For Letterman, that was true to the end, right down to the way tickets were distributed. My wife, Marsha, and I had planned to be in New York around the time of the last Late Show, but we figured the finale would be invitation-only. Amazingly, tickets for the May 20 broadcast were given away like every other night: Sign up on the website and you get a call a few days beforehand. Answer a David Letterman trivia question correctly and you’ve got tickets. That way, Letterman was assured only true fans would be in the audience.

Admittedly, for the last show, questions were really tough. Ours was “Who is Sue Hum?” She’s in charge of wardrobe and has only appeared in a few onstage bits. Luckily, I’m a Letterman geek, so that final Wednesday afternoon, we lined up with our fellow fans, faithful to the end.

Inside, the last Late Show was stripped down to the most elemental Paul-Ruth-Bob equation: host, band, audience. Other than his all-star Top 10, there were no celebrity guests promoting their latest whatever. Instead, Letterman chatted with the crowd for about 10 minutes, then announcer Alan Kalter kicked it off. But instead of the usual joke (“And now, the hairdresser of Seville…”) Kalter’s final introduction was David Letterman’s most basic truth: “And now, a boy from a small town in Indiana…”

He’s traveled a universe away, but the connections to that small town were easy to see in that last TV hour, which he told the audience was “the most important show of my life.” Like the host, it was smart and funny and packed an emotional wallop without ever getting sentimental.

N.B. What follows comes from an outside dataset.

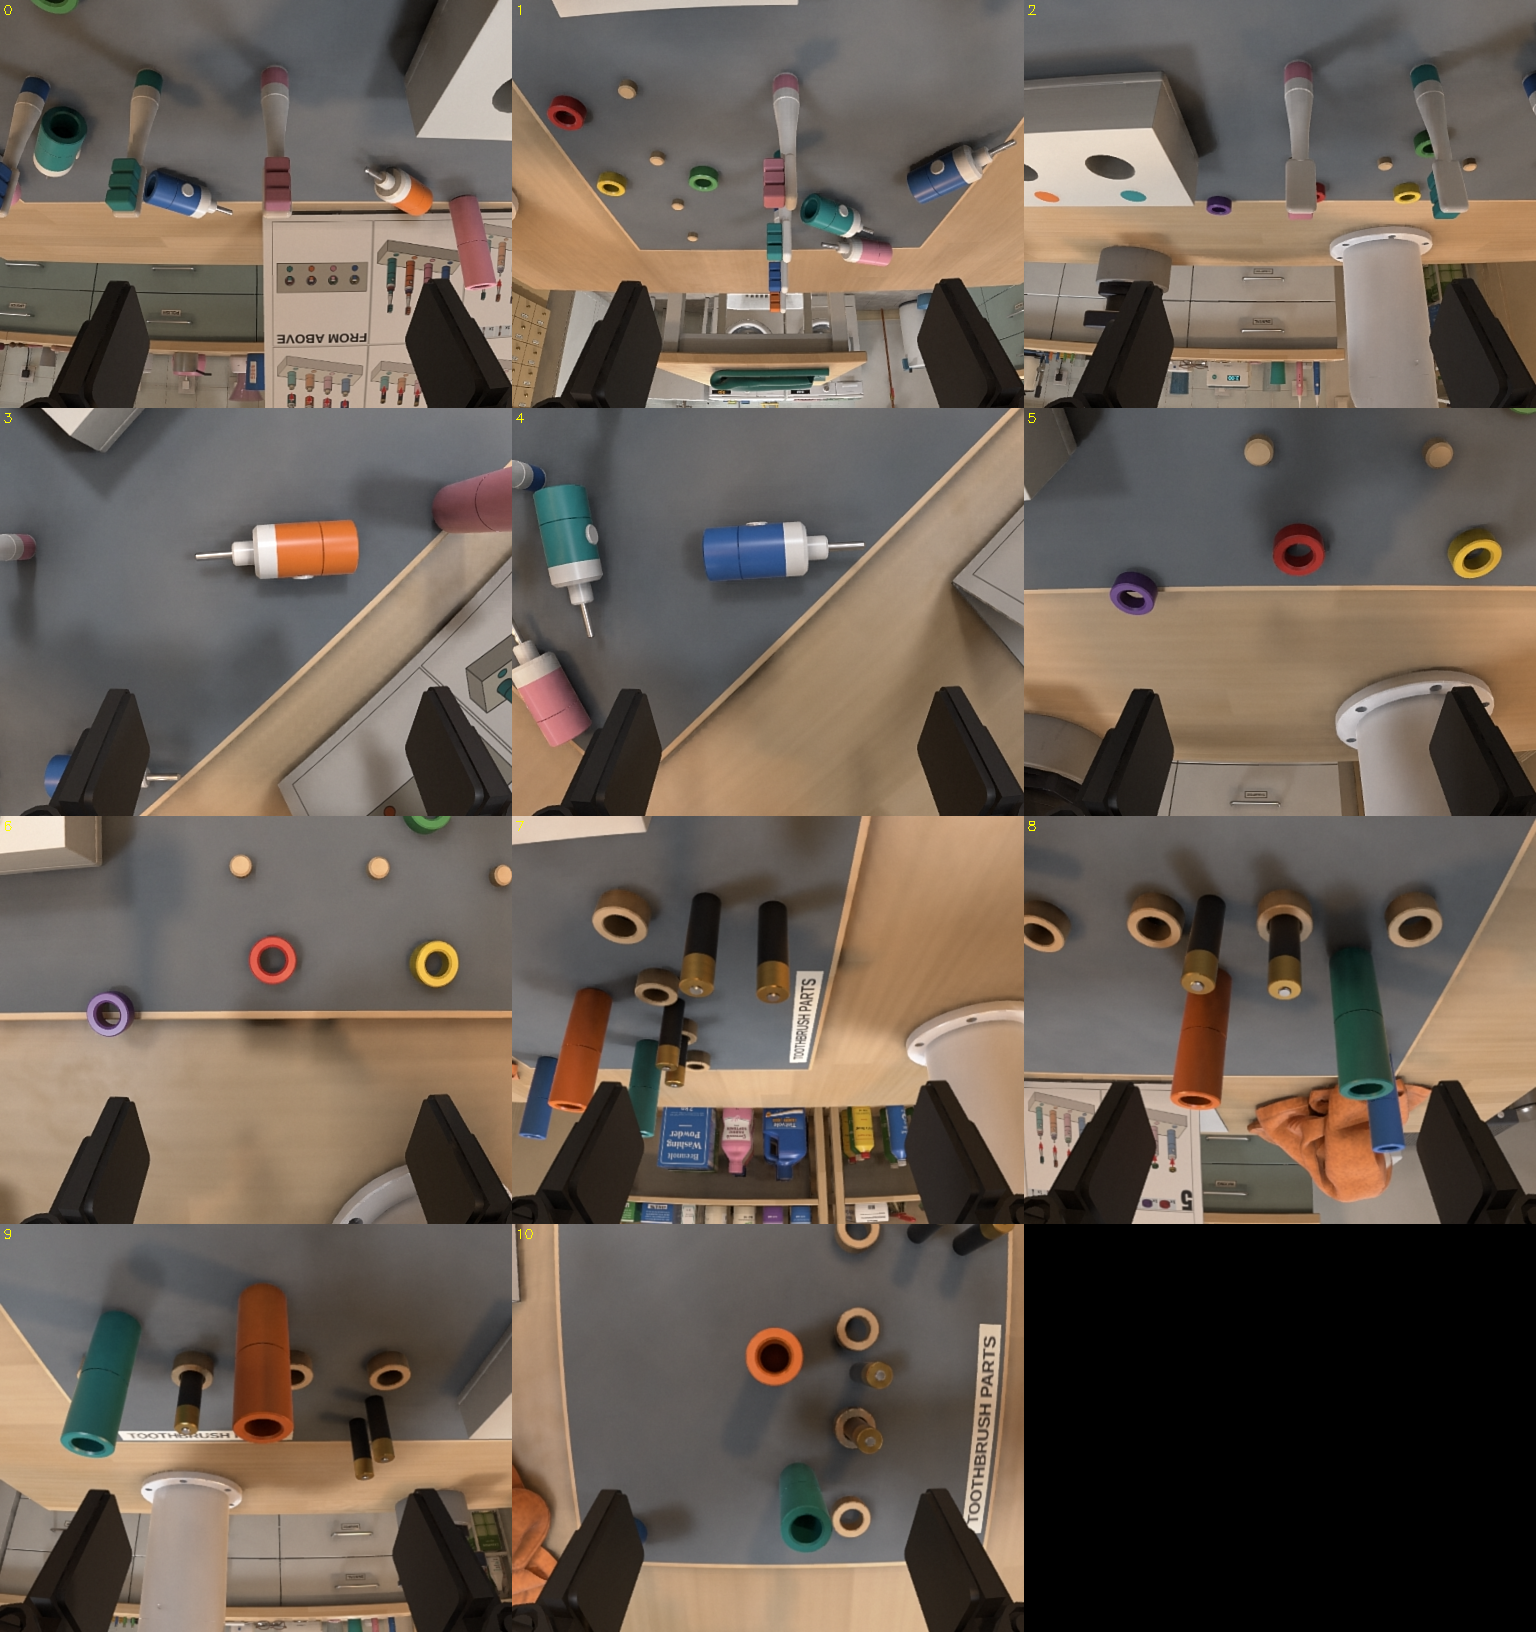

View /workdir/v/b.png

David Letterman and TV grew up together. Today, the networks are hanging on, fighting a rearguard action against DVRs and on-demand streaming video. Sports, awards shows, and viral YouTube clips are about the only globally-shared TV experiences left. When the cameras turned off and that boy from Indiana left the Ed Sullivan Theater stage for the last time, he didn’t leave alone. He took Paul, Ruth, and Bob with him.